Ein weiteres wichtiges Kriterium ist die so genannte „Verblindung“. Dies bedeutet z.B. in tierexperimentellen Studien, dass den ausführenden, vor allem aber den auswertenden Personen nicht bekannt ist, ob sie ein Kontrolltier oder ein exponiertes Tier vor sich haben. Damit soll das Risiko minimiert werden, dass die Auswertung durch die persönliche Erwartungshaltung beeinflusst wird. Diese Erwartungshaltung kann negativ oder positiv sein – in beiden Fällen kann sie zu einer subjektiven, vorurteilsbelasteten Auswertung führen, die das tatsächliche Ergebnis verzerrt.

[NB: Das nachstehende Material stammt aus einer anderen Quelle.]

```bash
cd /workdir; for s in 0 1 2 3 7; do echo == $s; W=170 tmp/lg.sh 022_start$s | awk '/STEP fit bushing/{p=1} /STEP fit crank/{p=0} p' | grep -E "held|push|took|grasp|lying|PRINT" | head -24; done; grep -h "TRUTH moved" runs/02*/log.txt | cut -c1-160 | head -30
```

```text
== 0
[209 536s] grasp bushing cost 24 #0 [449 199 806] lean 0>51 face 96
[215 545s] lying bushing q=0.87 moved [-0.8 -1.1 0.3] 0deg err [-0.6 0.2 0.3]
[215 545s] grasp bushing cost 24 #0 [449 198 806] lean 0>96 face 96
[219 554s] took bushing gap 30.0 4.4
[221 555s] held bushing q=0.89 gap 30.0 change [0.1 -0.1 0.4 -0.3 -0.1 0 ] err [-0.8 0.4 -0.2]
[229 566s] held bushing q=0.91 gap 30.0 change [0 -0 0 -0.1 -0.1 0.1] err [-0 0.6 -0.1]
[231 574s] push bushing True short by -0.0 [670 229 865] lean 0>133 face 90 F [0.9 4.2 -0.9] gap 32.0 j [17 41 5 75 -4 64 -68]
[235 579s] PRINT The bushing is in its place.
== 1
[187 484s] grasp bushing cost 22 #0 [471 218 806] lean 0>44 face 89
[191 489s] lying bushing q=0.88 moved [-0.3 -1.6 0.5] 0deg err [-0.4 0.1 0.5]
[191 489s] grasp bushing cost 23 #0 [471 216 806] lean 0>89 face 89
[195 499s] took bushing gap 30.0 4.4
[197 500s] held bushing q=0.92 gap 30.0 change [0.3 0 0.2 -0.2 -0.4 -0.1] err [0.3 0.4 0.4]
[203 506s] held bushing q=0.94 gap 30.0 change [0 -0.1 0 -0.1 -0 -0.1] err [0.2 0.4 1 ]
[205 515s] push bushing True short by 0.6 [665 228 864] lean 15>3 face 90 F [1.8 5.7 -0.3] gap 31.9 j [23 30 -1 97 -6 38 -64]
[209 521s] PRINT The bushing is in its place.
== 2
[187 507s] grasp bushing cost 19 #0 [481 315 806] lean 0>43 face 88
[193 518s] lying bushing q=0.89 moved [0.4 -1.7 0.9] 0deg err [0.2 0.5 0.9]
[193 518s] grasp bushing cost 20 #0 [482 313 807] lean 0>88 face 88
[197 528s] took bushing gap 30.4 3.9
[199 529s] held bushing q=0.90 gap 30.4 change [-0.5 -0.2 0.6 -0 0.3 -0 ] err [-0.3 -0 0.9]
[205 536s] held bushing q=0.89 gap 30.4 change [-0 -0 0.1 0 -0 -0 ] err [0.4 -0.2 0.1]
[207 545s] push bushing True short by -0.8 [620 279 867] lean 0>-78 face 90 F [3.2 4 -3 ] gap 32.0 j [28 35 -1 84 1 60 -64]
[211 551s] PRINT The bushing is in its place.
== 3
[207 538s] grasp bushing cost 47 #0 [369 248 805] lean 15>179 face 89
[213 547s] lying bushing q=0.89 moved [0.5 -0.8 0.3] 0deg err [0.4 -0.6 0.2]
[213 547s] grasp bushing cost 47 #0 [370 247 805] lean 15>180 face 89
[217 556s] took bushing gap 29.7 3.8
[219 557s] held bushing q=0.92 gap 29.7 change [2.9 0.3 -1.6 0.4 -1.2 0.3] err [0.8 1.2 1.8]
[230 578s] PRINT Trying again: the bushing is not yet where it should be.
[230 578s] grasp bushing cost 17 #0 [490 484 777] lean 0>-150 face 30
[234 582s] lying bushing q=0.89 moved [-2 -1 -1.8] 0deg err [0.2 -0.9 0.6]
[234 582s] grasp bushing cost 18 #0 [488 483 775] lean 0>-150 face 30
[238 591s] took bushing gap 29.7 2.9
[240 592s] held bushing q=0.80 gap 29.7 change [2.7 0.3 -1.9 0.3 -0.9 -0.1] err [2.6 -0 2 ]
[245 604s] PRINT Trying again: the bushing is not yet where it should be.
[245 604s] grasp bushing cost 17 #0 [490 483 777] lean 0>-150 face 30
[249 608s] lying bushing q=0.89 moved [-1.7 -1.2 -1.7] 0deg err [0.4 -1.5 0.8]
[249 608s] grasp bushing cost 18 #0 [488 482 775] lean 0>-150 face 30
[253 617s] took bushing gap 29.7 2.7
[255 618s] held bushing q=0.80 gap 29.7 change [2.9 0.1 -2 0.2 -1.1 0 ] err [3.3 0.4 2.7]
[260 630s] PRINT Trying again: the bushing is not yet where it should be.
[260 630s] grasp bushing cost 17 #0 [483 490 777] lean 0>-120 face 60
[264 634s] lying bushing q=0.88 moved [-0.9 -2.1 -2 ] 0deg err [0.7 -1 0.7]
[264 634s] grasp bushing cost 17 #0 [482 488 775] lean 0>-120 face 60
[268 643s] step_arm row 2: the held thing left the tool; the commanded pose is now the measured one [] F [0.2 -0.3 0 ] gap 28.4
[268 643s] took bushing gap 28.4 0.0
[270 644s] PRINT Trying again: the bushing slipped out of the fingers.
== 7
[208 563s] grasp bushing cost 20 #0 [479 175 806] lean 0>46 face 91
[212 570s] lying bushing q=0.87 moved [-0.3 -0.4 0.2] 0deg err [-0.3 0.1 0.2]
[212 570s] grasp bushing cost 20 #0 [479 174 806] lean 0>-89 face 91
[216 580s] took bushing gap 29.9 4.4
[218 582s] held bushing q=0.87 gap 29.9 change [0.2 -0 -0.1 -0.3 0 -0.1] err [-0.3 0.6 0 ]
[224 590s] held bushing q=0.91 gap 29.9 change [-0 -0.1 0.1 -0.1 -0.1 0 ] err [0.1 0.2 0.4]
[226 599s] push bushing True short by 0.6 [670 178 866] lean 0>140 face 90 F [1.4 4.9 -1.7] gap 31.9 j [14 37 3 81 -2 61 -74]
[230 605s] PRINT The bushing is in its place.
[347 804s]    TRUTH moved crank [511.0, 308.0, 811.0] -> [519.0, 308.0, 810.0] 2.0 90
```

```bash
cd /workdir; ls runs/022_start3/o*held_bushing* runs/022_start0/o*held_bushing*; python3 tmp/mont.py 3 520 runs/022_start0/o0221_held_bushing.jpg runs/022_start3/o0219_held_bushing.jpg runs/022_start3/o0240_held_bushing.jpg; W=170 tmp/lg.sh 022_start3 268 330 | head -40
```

Besonders wichtig ist dieses Konzept bei Studien am Menschen (Probandenstudien). Hier muss berücksichtigt werden, dass nicht nur der Untersuchende, sondern vor allem der Proband selbst seine Erwartungshaltung mitbringt – sei es bewusst oder unbewusst, sei sie positiv oder negativ. Will man belastbar ursächliche Zusammenhänge untersuchen und sowohl Placebo-Effekte (der Glaube an eine positive Wirkung) als auch Nocebo-Effekte (der Glaube an eine schädigende Wirkung) möglichst ausschließen, muss Wert auf eine „doppelte Verblindung“ gelegt werden, d.h. weder der Proband noch der Untersuchende dürfen wissen, ob tatsächlich eine Exposition vorlag oder nicht. Erst nach Auswertung der untersuchten Endpunkte wird die Studie „entblindet“ und die Ergebnisse dem tatsächlichen Expositionsstatus zugeordnet.